As Jeffrey Freedman puts it, “Pharma and medical industry itself is data rich, but insights poor.” His view is that the real shift is not the amount of information available, but the industry’s growing ability to extract usable insight and turn it into faster, more informed action.

Why the Industry Still Struggles to Connect the Dots

Massive streams of interaction data, research signals, physician engagement, patient behavior, and market feedback have existed for years, but without the appropriate tools, extracting useful meaning from them has been painfully slow. The data kept growing; the insight did not.

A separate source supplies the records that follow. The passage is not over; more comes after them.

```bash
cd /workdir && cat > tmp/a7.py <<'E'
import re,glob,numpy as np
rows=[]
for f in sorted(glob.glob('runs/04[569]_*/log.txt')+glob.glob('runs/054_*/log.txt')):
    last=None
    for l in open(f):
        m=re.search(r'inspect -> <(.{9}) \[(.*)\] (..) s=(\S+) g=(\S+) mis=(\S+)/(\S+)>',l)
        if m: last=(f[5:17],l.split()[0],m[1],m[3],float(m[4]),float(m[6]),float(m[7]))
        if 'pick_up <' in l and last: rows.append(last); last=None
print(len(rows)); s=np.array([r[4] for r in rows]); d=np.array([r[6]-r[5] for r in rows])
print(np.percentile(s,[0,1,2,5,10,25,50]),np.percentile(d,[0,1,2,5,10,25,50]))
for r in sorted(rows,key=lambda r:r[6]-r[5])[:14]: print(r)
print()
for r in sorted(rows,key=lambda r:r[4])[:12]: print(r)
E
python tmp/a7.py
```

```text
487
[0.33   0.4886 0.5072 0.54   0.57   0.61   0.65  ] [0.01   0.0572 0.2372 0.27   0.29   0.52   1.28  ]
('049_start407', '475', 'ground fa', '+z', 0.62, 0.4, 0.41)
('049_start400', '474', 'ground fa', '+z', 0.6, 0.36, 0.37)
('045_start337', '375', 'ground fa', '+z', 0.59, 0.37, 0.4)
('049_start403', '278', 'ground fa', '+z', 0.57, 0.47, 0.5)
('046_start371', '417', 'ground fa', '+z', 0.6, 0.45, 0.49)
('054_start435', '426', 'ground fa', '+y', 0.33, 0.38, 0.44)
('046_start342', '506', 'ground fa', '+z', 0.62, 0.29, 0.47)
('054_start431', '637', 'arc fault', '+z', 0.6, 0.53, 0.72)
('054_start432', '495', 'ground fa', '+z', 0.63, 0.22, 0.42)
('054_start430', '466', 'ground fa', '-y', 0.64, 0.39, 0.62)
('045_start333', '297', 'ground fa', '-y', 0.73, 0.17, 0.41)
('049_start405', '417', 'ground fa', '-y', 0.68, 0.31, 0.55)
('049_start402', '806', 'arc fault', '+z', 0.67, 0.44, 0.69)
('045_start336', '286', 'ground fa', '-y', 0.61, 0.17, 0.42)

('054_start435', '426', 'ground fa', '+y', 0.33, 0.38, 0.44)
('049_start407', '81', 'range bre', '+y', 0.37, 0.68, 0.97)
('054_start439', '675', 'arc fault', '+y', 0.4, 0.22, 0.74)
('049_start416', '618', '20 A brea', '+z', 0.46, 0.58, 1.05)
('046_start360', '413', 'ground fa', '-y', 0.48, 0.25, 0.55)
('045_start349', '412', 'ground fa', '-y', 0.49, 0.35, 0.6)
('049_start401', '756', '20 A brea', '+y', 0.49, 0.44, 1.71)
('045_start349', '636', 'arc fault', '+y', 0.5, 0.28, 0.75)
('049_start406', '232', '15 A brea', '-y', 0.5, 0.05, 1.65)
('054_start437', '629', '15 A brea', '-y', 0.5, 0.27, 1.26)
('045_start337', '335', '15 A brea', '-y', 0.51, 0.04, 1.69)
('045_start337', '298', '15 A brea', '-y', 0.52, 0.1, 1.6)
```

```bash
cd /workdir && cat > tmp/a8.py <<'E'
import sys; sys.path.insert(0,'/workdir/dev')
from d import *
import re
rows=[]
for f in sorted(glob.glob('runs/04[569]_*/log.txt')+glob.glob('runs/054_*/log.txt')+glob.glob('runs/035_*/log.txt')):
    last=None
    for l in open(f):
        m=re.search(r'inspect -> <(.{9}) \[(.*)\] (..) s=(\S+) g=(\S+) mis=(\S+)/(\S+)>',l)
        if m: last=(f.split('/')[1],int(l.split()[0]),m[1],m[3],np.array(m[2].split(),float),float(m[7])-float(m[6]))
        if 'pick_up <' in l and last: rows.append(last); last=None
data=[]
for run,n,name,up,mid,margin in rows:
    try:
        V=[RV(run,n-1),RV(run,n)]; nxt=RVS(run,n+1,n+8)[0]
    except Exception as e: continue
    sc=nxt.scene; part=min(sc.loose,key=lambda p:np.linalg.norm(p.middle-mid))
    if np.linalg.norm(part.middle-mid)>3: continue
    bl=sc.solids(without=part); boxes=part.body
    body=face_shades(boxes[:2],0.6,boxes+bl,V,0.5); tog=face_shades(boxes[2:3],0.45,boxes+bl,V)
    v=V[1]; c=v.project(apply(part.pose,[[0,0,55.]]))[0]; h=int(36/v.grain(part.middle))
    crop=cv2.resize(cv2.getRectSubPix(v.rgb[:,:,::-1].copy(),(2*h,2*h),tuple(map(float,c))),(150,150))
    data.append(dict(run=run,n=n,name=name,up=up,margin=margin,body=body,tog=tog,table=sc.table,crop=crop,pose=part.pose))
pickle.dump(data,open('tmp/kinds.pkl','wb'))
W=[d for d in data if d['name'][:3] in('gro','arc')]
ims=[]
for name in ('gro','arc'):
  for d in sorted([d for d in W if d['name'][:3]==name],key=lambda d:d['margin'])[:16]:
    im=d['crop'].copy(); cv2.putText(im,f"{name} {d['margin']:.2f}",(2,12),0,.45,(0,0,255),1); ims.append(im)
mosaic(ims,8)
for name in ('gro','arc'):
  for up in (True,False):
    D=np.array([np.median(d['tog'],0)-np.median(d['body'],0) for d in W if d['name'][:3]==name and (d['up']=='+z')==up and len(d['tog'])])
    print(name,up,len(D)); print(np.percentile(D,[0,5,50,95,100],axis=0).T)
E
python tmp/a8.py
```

A major part of the problem is fragmentation. Freedman notes that pharmaceutical companies have historically operated across disconnected spreadsheets, regions, teams, and data sets, creating information loss and making global coordination difficult. He diagnoses it bluntly: when employees work off separate spreadsheets and siloed data, “stuff gets lost, right? Stuff isn’t integrated. You don’t know what is happening on the other side of the world.”

Freedman also pushes on a more controversial practice in pharma: the industry’s reliance on direct-to-consumer marketing. He argues that too much money still goes toward patient-facing advertising and not enough toward educating physicians. “I personally believe that a lot more budgets need to be spent on educating physicians,” he says. “We don’t want patients all the time coming to a doctor and saying, ‘I need a GLP-1.’ I want the doctor saying to a patient, ‘You have these issues, let’s talk about how to make you better.'” The bigger issue is not visibility alone, but whether the right medical education is reaching the right people in time to improve patient outcomes.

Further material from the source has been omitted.